In the first situation, you must avoid getting greedy. If you had an estimate of intrinsic value when you bought the company (at a discount) and over time your forecast bore out, and if there is no completely new developments in the business which would cause you to drastically re-appraise upward the future value of the business, you sell. That’s it.

Similarly, if you make a forecast for the business’s prospects and you later realize you’ve made a big error in your conceptual understanding of the business and its value, you sell. Short term price volatility is not a “realization of your error”. Realization of your error would be the company generating significantly lower owner earnings than you had anticipated, or worse.
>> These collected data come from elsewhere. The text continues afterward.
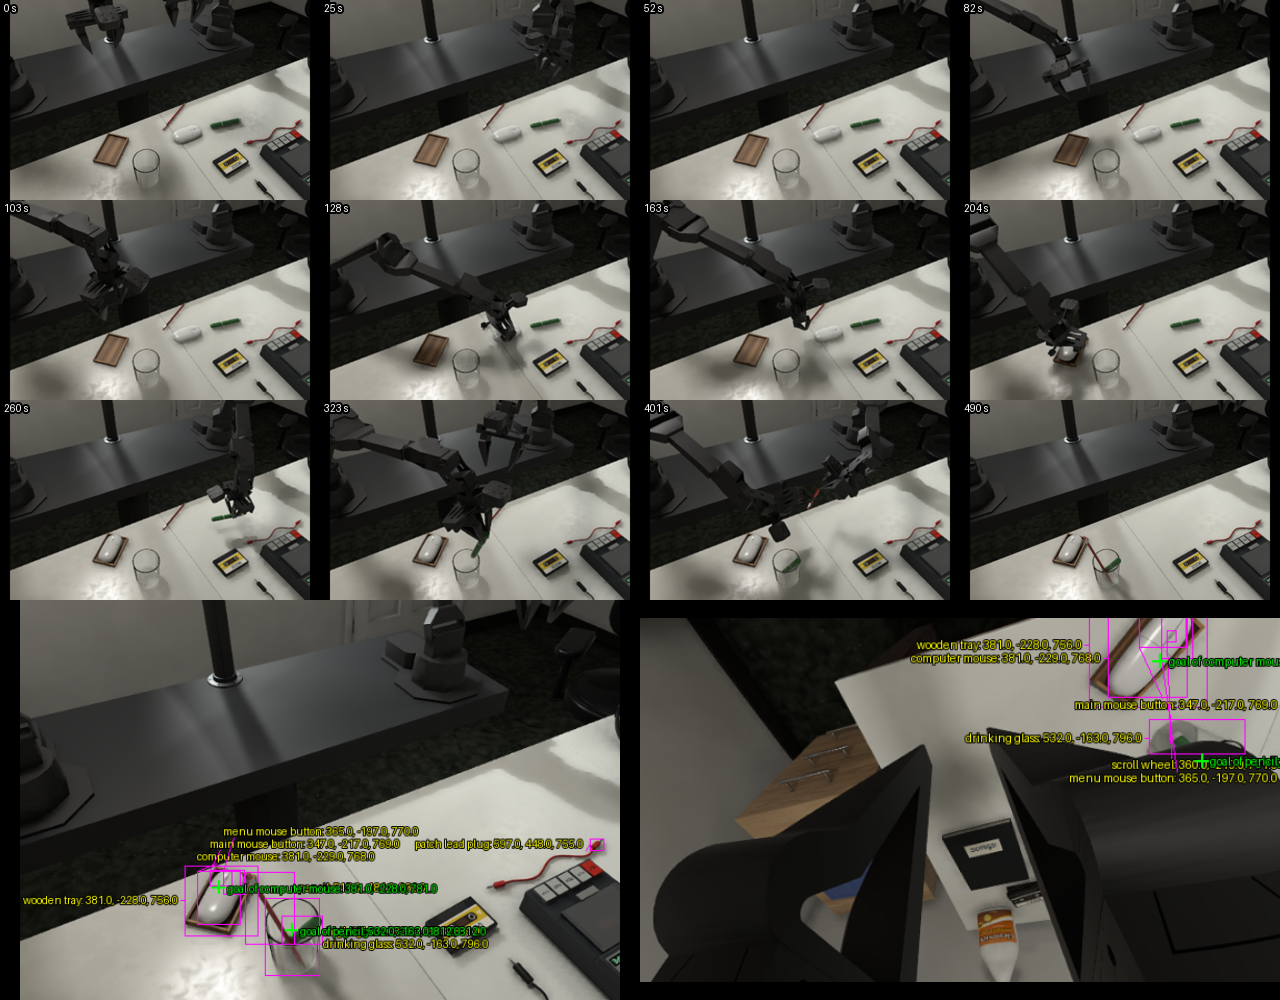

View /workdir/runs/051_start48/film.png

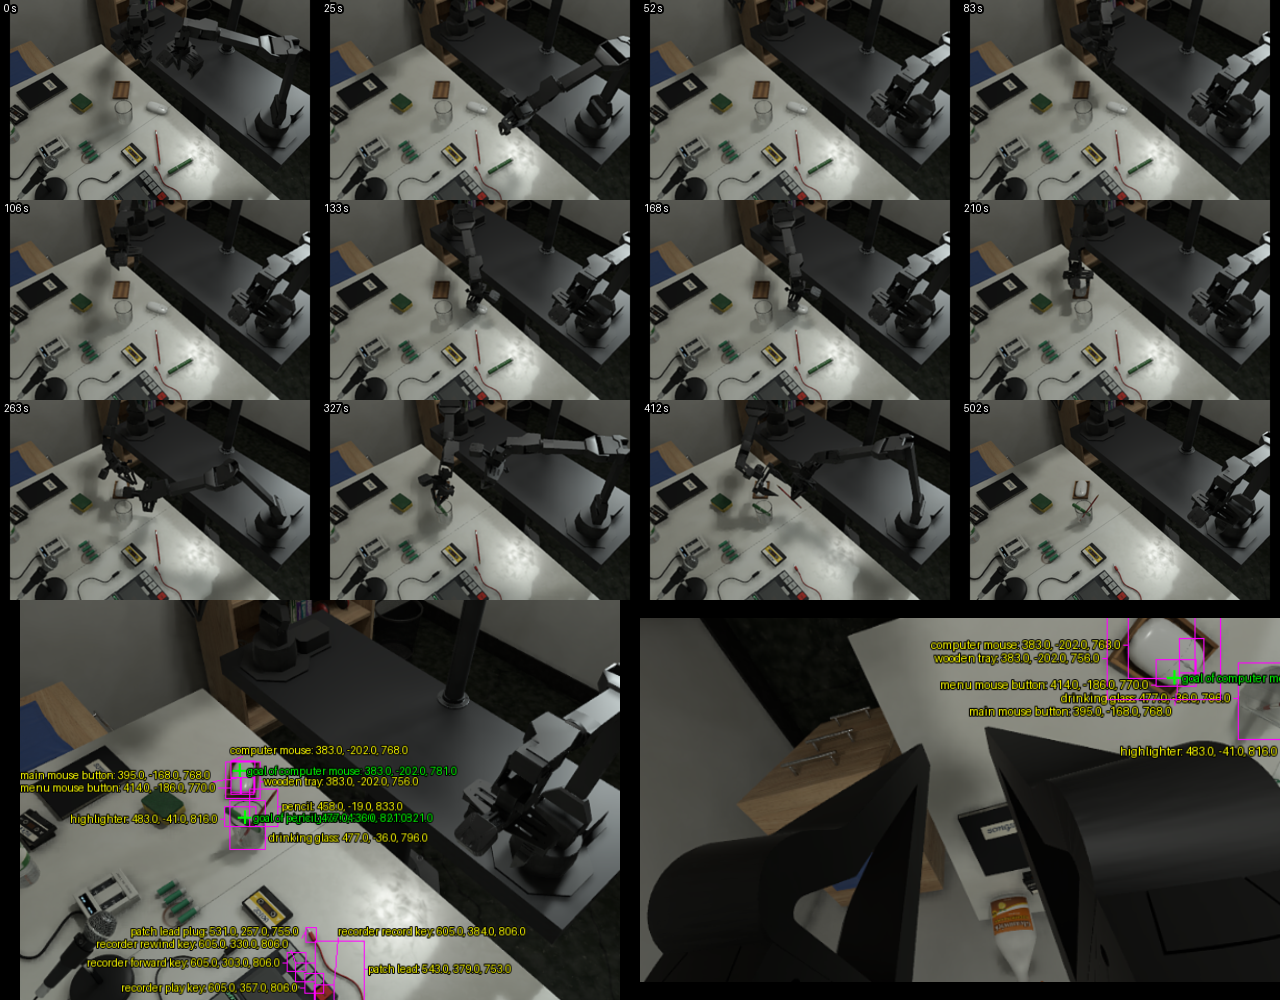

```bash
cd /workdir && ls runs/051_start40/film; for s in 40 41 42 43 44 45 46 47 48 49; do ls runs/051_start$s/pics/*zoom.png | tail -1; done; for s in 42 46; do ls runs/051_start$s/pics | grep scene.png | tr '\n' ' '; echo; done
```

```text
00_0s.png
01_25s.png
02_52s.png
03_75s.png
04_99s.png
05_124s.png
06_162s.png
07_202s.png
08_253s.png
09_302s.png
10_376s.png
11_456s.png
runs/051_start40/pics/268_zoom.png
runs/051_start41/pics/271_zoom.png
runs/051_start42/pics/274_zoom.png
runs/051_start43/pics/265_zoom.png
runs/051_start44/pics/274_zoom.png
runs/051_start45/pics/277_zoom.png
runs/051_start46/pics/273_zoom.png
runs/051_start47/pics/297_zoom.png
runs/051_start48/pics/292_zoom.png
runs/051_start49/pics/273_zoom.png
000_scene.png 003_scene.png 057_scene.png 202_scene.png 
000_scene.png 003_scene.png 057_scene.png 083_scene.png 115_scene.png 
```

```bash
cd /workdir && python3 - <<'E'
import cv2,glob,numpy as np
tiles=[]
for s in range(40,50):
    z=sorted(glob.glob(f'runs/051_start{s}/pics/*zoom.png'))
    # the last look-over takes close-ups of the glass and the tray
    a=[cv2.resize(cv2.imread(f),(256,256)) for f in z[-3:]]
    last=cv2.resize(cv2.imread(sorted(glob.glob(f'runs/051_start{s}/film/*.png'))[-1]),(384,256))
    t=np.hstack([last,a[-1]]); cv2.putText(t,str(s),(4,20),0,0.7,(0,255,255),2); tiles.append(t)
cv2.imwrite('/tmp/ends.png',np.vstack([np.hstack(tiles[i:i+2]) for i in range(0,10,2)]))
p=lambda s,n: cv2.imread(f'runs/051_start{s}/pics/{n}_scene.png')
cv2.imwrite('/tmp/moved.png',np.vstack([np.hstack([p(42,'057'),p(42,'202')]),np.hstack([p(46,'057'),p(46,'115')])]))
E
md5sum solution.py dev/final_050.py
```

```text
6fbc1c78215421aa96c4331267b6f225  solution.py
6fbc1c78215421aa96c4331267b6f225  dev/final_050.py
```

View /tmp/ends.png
Finally, if you feel full of confusion and can’t sleep easily at night about your investment, tossing and turning trying to figure out what is going on, you sell. It’s not worth the stress and you won’t make good decisions in that state of mind. Just sell it and look for something you can understand a little easier.

And don’t be afraid to take a loss. You will not get every decision right. Luckily, you don’t need to– if you invest with a margin of safety, the reality of an occasional error is built in to the collective prices you pay for all your businesses. Never hesitate to sell simply because you want to avoid a loss. You will screw up now and then. Accept it, sell, and move on to your next opportunity.

F-ing Wall Street All Over The Place

There’s still more to this outstanding introduction to value investing but I don’t have the time or interest to go into all of it right now. In the rest of the book, Ponzio discusses arbitrage, workouts and other special investment scenarios and provides a great “how-to” on getting involved with these investments and taking your game to the next level. He also provides a short primer on bond investing and an exploration of the “different types of investors” ala Ben Graham’s conservative versus enterprising investor archetypes. Rounded out with an investor glossary and a short Q&A and this book is a true gem trading at a significant discount to intrinsic value.

More Warren Buffet than Ben Graham, Joe Ponzio’s F Wall Street is a classic and a great starting place for anyone who wants to jump into value investing head first.